UNO Objecten, Functies en Diensten

Functies, objecten en diensten van Unified Network Objects (UNO).

CreateUnoStruct-functie

Creëert een voorbeeld van een Uno-structuurtype.

CreateUnoService-functie

Verbindt een Uno service met de ProcessServiceManager.

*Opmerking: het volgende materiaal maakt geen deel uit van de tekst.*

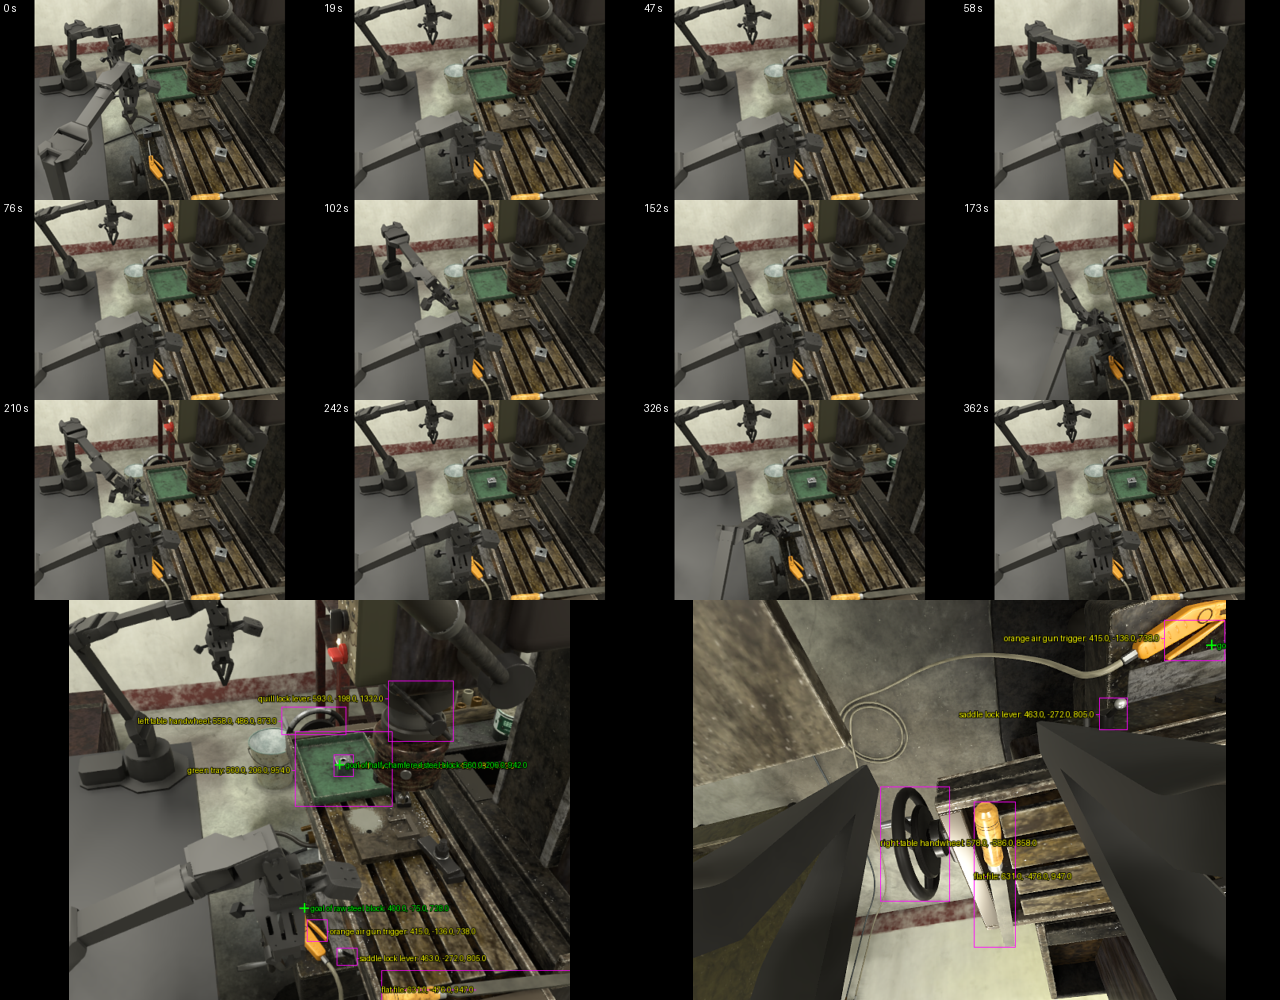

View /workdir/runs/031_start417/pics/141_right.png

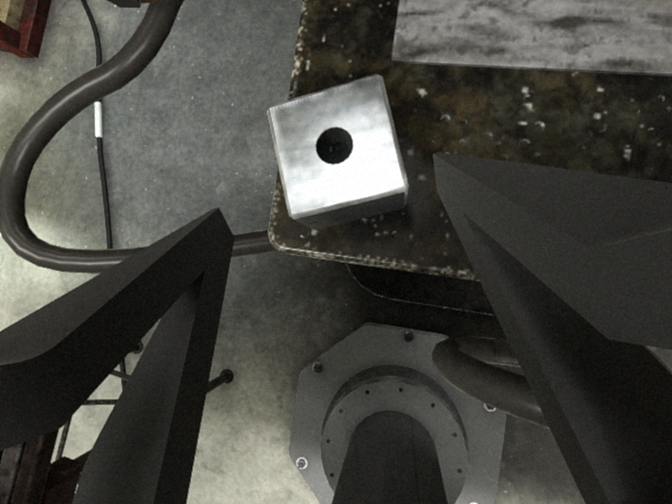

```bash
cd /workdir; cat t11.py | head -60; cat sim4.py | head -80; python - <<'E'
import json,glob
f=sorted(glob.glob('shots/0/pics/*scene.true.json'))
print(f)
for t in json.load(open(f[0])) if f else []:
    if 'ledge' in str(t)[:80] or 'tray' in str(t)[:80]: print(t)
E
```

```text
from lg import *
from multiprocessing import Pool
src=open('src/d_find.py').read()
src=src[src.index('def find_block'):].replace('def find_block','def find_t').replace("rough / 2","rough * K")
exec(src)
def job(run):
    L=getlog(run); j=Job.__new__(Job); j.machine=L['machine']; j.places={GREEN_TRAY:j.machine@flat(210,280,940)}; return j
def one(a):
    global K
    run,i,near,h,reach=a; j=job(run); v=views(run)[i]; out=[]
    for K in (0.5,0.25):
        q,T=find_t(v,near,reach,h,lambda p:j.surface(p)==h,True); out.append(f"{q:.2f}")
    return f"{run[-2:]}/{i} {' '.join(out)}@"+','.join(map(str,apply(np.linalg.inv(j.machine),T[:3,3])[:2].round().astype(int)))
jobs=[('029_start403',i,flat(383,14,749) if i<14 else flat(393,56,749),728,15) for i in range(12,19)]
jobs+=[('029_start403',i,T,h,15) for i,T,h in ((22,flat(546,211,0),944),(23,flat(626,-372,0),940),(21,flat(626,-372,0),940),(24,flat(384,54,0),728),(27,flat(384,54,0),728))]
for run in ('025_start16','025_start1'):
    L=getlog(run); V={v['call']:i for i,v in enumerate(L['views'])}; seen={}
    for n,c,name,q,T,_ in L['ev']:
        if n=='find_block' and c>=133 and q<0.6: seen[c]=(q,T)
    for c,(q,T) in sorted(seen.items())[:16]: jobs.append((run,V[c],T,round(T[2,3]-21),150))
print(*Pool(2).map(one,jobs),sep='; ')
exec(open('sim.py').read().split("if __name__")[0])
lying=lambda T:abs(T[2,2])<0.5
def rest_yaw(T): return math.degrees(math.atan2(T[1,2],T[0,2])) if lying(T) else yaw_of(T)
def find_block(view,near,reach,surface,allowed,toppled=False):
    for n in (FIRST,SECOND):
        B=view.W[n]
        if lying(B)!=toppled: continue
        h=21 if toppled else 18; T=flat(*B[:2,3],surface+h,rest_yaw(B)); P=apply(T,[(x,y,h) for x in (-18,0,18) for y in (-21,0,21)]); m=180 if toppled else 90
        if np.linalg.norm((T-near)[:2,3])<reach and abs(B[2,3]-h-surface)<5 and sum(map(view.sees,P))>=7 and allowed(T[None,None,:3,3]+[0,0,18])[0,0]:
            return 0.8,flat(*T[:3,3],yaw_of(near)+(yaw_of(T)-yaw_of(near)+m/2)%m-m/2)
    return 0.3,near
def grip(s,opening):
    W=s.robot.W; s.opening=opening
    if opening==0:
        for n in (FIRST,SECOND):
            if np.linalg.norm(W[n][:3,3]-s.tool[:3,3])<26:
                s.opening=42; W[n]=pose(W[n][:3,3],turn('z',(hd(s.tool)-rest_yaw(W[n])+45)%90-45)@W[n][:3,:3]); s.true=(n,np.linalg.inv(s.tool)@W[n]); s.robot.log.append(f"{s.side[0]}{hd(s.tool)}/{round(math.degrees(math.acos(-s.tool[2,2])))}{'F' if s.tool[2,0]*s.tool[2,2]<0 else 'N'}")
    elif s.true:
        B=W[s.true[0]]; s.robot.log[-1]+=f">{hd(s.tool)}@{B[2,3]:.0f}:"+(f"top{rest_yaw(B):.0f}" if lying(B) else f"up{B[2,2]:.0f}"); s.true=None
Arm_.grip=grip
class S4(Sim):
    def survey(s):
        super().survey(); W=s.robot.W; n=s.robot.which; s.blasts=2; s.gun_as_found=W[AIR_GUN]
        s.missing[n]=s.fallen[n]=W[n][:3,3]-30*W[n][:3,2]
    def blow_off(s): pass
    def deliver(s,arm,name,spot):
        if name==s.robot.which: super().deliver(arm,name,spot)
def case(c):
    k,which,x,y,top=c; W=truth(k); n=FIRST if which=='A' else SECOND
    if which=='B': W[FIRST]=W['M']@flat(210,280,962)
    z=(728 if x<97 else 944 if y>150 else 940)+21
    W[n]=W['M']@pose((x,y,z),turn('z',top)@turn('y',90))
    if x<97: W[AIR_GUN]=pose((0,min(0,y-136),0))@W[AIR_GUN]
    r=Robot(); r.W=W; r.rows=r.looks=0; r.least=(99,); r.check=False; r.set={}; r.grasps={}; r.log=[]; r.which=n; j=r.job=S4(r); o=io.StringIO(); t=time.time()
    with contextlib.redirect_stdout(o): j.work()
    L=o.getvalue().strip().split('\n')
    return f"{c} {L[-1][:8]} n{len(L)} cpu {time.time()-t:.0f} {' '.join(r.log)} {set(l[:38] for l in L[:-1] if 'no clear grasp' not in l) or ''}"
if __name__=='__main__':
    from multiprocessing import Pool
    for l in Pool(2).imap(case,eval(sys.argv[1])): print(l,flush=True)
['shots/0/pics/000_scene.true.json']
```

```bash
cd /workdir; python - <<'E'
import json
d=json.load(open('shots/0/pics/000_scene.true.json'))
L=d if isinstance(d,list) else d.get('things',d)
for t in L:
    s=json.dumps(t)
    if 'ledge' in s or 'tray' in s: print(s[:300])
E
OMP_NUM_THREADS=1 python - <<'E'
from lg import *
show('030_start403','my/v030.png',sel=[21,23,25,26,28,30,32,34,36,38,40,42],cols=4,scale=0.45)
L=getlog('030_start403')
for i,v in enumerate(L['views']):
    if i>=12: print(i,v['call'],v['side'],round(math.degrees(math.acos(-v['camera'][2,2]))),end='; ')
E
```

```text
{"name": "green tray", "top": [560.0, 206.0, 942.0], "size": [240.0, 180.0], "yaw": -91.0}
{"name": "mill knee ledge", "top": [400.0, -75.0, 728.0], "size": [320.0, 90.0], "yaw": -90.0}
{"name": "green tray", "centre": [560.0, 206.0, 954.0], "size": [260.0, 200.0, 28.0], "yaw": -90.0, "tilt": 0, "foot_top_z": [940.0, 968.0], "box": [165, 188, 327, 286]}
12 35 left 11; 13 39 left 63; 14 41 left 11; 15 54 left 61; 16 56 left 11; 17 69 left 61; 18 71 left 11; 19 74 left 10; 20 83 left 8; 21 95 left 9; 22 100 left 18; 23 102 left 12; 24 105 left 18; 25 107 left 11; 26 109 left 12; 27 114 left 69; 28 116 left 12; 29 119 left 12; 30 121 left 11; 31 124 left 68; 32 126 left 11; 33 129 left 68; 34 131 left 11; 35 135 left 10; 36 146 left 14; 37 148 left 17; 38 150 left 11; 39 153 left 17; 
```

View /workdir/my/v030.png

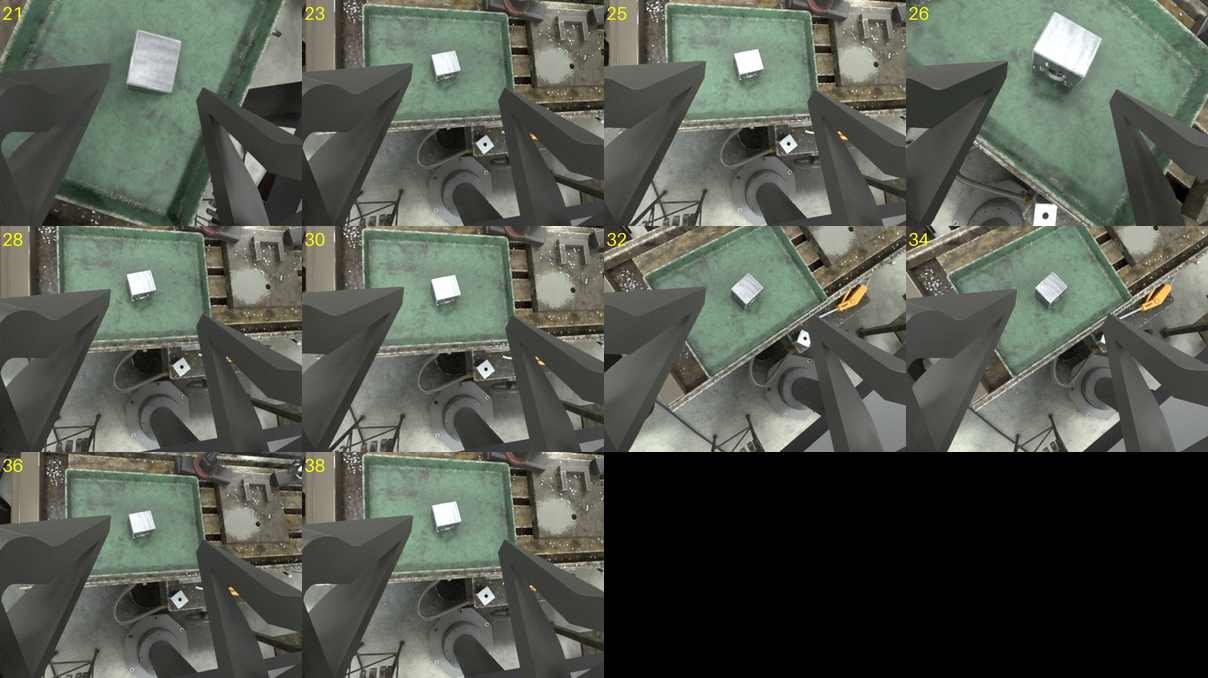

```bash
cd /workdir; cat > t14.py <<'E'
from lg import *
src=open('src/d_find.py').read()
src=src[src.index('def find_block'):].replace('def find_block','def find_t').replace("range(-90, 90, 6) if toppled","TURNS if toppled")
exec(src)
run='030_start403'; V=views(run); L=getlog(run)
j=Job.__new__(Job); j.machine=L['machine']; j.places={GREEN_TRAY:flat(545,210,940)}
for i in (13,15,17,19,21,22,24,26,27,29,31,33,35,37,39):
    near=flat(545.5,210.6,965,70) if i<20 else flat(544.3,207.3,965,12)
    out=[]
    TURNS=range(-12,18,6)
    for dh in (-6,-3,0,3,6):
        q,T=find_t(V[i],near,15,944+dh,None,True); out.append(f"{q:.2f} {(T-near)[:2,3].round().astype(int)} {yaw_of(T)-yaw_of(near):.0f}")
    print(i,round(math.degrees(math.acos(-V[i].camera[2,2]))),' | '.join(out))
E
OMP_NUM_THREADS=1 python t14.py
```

GetProcessServiceManager-functie

Geeft de ProcessServiceManager (centrale Uno ServiceManager) terug.

CreateUnoDialog-functie

Creëert een BASIC Uno-object dat een Uno-dialoogbeheer vertegenwoordigt gedurende BASIC-runtime.

CreateUnoListener-functie

Maakt een Listener-exemplaar.

CreateUnoValue-functie

Geeft een object dat voor een nauwkeurig getypeerde waarde staat die naar het Uno-typesysteem verwijst.

CreateObject-functie

Maakt een UNO-object. Op Windows kan het ook OLE-objecten maken.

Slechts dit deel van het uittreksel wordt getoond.